Crime

CDC warns of deadly mold outbreak at NYC laser eye clinic causing blindness.

A fungal outbreak at a New York City laser eye clinic has left multiple patients blind, according to an urgent emergency report from the Centers for Disease Control and Prevention.

In a February 2026 Morbidity and Mortality Weekly Report, the CDC detailed how three individuals suffered corneal infections following routine LASIK procedures performed in December 2024. The specific clinic remains unnamed in the official documentation.

All three patients experienced significant vision loss. One of them required a corneal transplant to attempt to salvage their eyesight, though the report notes it is currently unclear if full vision was restored for any of the victims.

The culprit behind the devastation was identified as *Purpureocillium lilacinum*, a mold typically found in natural environments like fields, soils, forests, and ocean sediments. The agency confirmed that this fungus was cultured from the corneas of two patients.

Officials believe the outbreak stemmed from contaminated equipment, including saline bottles, refrigerators, and surgical devices. While environmental cultures taken from the clinic did not test positive for the mold, the fungus was detected inside the tubing of a surgical device.

The New York City Health Department launched an investigation into the clinic's infection prevention and control practices and uncovered several critical failures. These deficiencies included incomplete sterilization logs, a lack of approved disinfectants, the use of expired eye medications, and the potential use of non-sterile water from humidifiers.

Once the facility implemented strict new infection control guidelines, the CDC confirmed that no further illnesses were reported.

CDC warns of deadly mold outbreak at NYC laser eye clinic causing blindness.

The timeline of the tragedy began in December 2024, when the clinic notified health authorities that three patients developed fungal keratitis, a severe infection of the cornea, after elective laser surgery. The clinic operates with just one ophthalmologist and a single treatment room.

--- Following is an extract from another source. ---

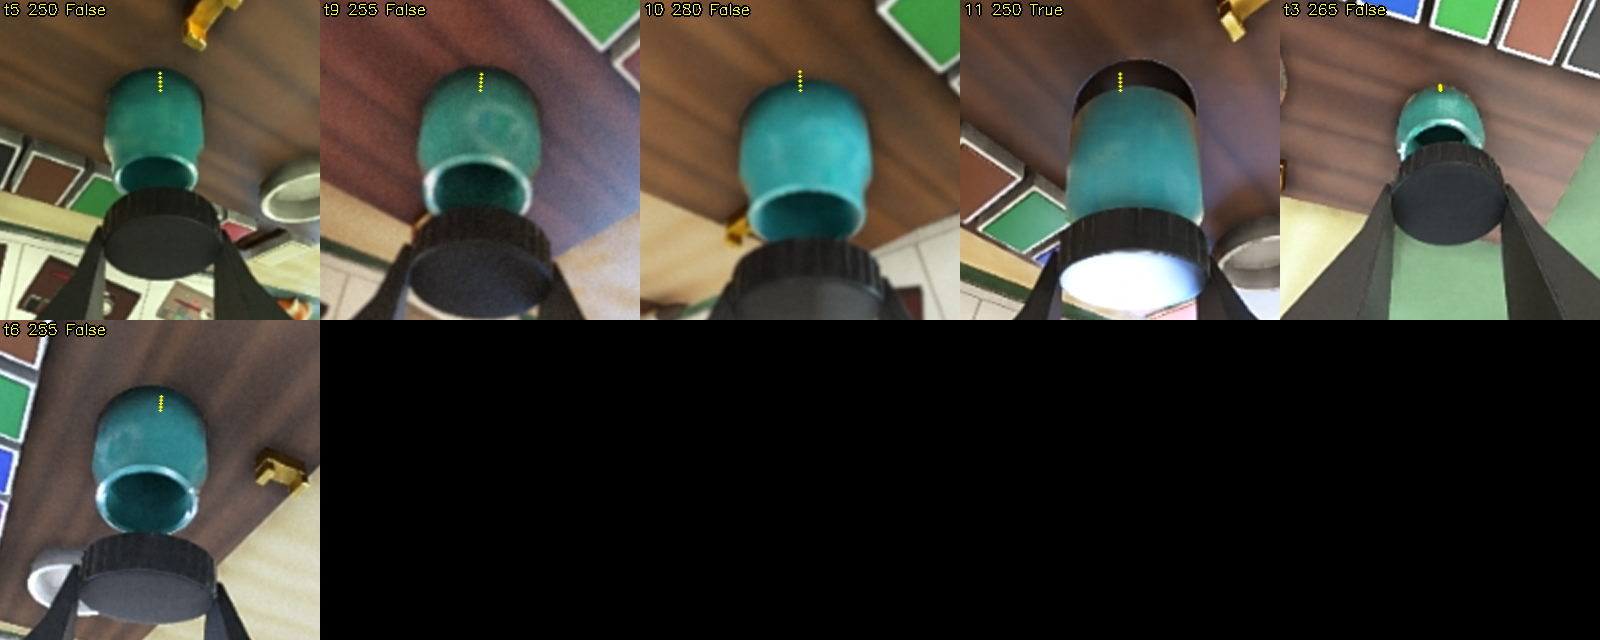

Patient A reported symptoms of pain and vision loss just two days post-surgery, while Patients B and C began showing symptoms three days after their procedures. After infections were identified in the first two patients, the clinic immediately paused all surgeries.

Approximately two weeks after Patient A's operation, lab tests detected the presence of mold, prompting the notification to the health department.

To treat the infections, all three patients were administered topical antifungal medications, specifically voriconazole and natamycin. The severity of the damage in one case necessitated a corneal transplant, a procedure that replaces a damaged cornea with donor tissue.

LASIK surgery itself involves numbing the eye and using a laser to create a thin flap on the cornea's surface, followed by the removal of tissue layers to correct vision. However, the cornea is uniquely vulnerable because it lacks a blood supply, relying almost entirely on tears for immune defense, which leaves it largely exposed to threats.

The CDC highlighted that *P. lilacinum* is most frequently associated with contact lens use, eye trauma, surgery, and in individuals with compromised immune systems. Furthermore, two strains of this fungus are used in US agriculture, a factor the agency suggests may increase its presence in the environment.

Most critically, the agency warned that because the fungus can cause drug-resistant infections, it should be considered a potential cause of post-surgical infection even before definitive lab identification is obtained. This warning underscores the urgent need for rigorous safety protocols in medical settings to protect the public from such preventable disasters.